前回は収入面を掘り下げましたが、今回は支出について詳しく見ていきましょう。

支出

主な支出項目は顧問費(Advisors)・ステート維持費(State Maintenance)・要塞維持費(Fort Maintenance)・陸海軍維持費(Army/Fleet Maintenance)で、この5つが恒常的な支出となることが多いです。

このほか、植民地を持っているときは植民地維持費(Colonial Maintenance)、宣教師を送っているときは宣教師維持費(Missionaries Maintenance)、汚職(Corruption)を下げるときは汚職根絶費用(Root Out Corruption)がそれぞれかかります。

顧問費

顧問費は政府顧問それぞれの月の費用の合計です。それぞれの月の費用は、スキルの2乗(スキル1なら1.00、2なら4.00、3なら9.00)を基本コストとして、さらに年数経過による増加分(1年あたり+0.5%)、インフレによる増加分を加味して計算します。

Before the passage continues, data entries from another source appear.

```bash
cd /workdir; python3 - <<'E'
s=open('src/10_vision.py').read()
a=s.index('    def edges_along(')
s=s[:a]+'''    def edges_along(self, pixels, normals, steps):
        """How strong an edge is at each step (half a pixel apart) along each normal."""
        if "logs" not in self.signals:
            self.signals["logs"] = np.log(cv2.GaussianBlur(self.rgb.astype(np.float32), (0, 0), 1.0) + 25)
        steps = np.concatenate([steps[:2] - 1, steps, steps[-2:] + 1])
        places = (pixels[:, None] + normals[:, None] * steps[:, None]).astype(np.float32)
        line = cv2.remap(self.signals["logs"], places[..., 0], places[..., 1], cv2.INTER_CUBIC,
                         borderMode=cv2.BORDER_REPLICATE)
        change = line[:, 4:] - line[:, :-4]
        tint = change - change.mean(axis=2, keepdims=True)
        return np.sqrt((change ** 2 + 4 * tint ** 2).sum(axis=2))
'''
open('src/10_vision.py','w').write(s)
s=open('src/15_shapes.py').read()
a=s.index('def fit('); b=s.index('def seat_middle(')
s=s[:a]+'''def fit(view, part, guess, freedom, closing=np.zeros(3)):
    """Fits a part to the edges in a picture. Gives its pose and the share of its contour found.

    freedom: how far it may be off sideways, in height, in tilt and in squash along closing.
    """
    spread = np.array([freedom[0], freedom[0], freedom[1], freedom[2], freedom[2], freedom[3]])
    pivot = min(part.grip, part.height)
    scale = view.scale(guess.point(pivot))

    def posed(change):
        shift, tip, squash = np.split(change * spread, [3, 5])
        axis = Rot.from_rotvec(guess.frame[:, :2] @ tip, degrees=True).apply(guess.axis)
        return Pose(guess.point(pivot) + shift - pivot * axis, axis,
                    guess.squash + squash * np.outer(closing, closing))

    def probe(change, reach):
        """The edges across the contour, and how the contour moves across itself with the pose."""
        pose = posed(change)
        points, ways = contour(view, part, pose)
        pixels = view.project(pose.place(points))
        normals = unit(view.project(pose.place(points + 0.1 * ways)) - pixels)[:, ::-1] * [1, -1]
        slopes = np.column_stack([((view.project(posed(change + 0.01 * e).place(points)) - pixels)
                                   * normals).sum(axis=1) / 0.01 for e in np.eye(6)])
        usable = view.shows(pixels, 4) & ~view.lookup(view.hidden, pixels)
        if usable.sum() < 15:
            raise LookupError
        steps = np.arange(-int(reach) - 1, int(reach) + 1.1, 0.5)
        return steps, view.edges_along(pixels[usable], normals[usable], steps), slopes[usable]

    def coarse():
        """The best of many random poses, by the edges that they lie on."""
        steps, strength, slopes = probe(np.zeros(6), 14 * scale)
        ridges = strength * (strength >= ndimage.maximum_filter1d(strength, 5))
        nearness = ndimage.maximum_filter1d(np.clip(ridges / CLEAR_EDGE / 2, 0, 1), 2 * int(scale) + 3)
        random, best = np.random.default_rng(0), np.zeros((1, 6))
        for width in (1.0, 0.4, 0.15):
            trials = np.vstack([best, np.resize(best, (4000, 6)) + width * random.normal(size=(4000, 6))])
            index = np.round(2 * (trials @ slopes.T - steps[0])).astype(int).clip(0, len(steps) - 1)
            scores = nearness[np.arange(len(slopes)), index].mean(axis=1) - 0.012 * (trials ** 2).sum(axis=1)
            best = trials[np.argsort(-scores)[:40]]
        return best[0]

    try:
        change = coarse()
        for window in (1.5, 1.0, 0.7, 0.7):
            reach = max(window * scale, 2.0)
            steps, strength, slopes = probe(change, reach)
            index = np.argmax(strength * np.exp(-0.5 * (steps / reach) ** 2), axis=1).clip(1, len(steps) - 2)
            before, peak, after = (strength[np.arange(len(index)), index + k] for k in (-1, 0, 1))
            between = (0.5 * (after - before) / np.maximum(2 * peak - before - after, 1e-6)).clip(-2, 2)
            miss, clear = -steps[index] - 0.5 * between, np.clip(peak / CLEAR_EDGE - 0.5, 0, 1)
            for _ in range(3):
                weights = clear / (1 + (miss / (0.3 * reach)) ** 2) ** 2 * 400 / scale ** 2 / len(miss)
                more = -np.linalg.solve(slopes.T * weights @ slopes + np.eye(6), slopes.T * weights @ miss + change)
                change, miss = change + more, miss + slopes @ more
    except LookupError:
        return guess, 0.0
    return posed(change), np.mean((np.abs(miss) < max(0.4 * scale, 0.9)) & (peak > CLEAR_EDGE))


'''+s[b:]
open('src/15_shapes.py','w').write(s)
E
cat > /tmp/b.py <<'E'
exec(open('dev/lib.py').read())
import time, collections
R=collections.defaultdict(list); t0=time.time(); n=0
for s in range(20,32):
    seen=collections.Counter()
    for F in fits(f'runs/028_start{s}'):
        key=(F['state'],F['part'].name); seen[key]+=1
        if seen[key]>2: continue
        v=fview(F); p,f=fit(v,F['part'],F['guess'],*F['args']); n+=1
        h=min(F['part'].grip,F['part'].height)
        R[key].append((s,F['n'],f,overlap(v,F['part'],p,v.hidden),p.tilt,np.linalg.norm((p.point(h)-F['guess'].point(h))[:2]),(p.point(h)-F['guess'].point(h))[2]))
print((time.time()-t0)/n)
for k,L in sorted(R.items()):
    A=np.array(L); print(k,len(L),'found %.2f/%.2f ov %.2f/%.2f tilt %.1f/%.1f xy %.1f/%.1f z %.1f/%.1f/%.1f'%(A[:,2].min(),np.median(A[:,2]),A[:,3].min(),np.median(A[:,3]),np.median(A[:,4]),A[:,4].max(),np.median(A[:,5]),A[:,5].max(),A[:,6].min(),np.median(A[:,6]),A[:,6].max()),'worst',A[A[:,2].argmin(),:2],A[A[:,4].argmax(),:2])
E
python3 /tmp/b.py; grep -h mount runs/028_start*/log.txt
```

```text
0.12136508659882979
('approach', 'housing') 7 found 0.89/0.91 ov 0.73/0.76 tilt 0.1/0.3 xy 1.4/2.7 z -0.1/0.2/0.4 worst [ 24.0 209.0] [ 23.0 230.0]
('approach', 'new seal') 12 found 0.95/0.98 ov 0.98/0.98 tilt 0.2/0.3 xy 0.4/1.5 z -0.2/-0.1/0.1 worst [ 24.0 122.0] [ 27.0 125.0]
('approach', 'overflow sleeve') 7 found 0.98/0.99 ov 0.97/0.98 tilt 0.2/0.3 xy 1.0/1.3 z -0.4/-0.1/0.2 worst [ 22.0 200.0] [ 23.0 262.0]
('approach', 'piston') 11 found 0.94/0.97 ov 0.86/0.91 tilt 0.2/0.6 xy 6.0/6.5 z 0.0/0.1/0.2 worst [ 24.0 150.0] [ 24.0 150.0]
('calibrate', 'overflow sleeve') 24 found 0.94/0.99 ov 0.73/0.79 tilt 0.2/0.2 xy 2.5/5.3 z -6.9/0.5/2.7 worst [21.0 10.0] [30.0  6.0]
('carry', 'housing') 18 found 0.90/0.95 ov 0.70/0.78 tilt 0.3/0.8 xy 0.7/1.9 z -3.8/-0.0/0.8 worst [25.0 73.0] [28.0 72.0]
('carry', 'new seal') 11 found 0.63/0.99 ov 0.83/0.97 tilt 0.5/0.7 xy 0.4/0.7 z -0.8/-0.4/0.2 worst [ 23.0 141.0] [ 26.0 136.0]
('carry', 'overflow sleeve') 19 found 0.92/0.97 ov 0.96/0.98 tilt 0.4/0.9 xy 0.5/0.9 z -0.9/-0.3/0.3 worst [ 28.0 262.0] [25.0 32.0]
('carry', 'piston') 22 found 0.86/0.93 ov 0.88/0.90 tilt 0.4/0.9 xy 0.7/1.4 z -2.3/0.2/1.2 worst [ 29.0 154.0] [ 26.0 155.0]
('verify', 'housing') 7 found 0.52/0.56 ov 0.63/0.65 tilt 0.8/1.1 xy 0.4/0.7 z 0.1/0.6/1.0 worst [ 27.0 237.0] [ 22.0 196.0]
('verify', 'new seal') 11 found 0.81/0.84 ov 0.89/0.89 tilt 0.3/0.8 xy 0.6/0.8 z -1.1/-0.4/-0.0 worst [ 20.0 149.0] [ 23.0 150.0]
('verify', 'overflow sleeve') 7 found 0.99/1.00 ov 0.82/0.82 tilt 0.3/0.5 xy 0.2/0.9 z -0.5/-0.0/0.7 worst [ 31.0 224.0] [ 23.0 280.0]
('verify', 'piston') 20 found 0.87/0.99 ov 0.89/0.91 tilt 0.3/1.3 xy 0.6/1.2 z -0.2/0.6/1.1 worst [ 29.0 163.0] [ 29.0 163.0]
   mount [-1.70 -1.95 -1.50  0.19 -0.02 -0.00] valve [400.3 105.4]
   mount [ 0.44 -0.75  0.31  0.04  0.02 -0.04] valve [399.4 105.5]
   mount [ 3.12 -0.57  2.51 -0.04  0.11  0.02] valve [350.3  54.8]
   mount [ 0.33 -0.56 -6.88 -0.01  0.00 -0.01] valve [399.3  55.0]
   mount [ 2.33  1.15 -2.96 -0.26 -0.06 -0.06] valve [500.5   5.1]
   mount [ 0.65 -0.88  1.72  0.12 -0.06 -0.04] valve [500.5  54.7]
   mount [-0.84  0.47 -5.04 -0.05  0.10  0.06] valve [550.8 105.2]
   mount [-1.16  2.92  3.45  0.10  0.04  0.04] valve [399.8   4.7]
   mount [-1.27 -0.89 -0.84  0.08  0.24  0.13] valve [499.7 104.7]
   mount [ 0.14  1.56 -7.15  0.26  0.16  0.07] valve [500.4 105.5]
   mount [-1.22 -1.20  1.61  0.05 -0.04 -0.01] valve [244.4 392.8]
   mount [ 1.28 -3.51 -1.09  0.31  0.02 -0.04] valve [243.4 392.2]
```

最も簡単な削減方法は顧問を雇わないことですが、そのほかイベントなどで顧問費の安い顧問が出現することもあり、こうした顧問を雇用するというのもひとつの手かもしれません。

ステート維持費

ステートの維持費は国内のステートそれぞれの維持費の合計ですが、各ステートの維持費の計算はゲーム上では詳しく表示されません。英語版Wikiに詳しく掲載されていますが、基本的には開発度と首都からの距離で計算され、そのほかに他の大陸であったり、受容していない文化だと上昇するようです。

ステートにしないとプロヴィンスをコア化できず、コア化しないとプロヴィンスの収入が大きく減少するので、基本的にステート維持費は削減しようがない(削減しようとすると収入が大きく減る)と考えてよさそうです。

要塞維持費

要塞維持費は国内の要塞維持費すべてを合計したものです。Castleで1ダカット、Bastionで2ダカット、Star Fortで3ダカット、Fortressで4ダカットかかります。また、要塞をモスボールすることで維持費を半分にすることができます。

要塞は特にゲーム序盤では金食い虫なので、私の場合は基本的に本当に必要なところ以外は撤去しますが、そうしない場合でも平時はモスボール状態にしておくことで削減できます。

陸海軍維持費

陸軍維持費は正規軍・傭兵・コンドッティエーリ・陸軍上限超過ペナルティ・人員補充それぞれの費用の合計です。陸軍上限超過ペナルティは、陸軍上限超過分の陸軍上限に対する比率を連隊維持費合計にかけたものとして計算される……ことに英語版Wikiの計算ではなるのですが、私のデータではうまく計算が合いませんでした。

海軍維持費も陸軍と同様に、艦艇維持費と海軍上限超過ペナルティの合計からなります。

平時の陸軍維持費削減のためには、まず基本として傭兵やコンドッティエーリを雇用しない(解雇する)ほか、保有連隊数を陸軍上限以内にする、貴族階級の忠誠度を上げる、陸軍維持費を下げる顧問を雇うなどのほか、陸軍は平時には基本的に出番がありませんので、陸軍維持費スライダーを最低にしてもよいでしょう(ただし、士気の回復には数か月かかるので、反乱が起こりそうな場合はすぐに最大にするべきです)。

平時の海軍維持費削減の方策は、どのような海軍を保有しているかによります。私がこれまで見た限りでは、小型船中心の海軍か大型船・ガレー船中心の海軍のどちらかですので、この2類型に着目すると、前者では支出スライダーは最大のまま「貿易の保護(Protect Trade)」任務を実施して貿易収入を増やす(正確には維持費削減ではありませんが)、後者では支出スライダーを最小にし、さらには艦艇をモスボールして維持費を減らすことが考えられます。

その他の支出

支払利息(Interest):借り入れ(loan)に対する利息の支払いです。借り入れは銀行借り入れ(Economyタブの「Balance」の下で借りるもの)と他国からの借り入れの2種類があり、銀行借り入れの場合の利率は基本が年率4%、借款の場合の利率はその都度1~20%の間で決定されます。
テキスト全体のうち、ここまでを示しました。